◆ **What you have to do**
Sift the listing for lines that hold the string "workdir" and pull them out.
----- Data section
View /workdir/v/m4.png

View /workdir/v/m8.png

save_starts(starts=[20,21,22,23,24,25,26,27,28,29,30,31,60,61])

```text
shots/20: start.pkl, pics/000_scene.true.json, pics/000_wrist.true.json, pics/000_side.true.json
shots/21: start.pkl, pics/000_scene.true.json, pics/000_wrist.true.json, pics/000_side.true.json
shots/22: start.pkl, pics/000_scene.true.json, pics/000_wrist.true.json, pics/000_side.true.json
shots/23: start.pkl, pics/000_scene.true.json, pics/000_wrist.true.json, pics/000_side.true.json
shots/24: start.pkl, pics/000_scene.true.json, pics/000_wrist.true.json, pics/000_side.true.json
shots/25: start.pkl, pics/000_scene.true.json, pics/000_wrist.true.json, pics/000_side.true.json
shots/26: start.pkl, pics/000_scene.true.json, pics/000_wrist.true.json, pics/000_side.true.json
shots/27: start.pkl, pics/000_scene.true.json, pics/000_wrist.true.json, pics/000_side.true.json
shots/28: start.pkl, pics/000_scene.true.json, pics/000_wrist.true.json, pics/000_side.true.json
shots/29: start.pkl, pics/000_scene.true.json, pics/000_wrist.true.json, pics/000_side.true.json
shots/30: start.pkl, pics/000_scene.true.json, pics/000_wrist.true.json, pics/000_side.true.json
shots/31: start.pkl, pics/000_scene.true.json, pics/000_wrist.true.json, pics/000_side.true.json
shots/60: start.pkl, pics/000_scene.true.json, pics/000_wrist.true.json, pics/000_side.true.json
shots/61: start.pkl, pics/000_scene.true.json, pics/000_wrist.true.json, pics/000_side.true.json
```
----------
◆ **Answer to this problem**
View /workdir/v/m4.png
View /workdir/v/m8.png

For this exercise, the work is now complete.